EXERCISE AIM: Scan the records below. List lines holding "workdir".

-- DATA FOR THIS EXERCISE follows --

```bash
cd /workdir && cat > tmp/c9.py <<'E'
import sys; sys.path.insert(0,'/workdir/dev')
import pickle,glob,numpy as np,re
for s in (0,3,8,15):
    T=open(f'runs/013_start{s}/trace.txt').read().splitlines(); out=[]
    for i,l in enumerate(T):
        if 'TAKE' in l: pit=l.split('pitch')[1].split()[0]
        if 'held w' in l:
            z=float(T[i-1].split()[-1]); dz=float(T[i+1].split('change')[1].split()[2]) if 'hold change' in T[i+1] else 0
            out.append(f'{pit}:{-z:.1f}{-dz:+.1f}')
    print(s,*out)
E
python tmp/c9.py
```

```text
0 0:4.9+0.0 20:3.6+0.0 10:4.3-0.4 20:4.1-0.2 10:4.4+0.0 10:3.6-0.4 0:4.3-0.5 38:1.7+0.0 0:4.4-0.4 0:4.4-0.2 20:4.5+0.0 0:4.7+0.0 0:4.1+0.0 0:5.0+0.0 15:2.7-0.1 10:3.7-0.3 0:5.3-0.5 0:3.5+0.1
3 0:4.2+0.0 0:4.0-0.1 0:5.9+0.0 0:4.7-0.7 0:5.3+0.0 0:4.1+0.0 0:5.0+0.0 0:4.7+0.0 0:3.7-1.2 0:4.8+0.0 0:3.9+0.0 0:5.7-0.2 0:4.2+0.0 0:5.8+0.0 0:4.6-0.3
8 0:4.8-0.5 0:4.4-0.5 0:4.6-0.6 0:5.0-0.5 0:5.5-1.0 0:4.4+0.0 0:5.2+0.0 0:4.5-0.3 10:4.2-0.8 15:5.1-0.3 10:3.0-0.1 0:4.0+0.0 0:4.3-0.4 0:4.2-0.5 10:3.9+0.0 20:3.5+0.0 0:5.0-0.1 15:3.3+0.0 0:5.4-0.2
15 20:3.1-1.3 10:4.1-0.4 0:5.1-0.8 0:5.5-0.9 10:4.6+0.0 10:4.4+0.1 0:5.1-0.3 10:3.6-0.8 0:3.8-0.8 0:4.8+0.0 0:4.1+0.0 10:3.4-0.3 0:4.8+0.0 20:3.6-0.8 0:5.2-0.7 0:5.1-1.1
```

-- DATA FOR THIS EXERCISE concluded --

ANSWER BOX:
cd /workdir && cat > tmp/c9.py <<'E'
import sys; sys.path.insert(0,'/workdir/dev')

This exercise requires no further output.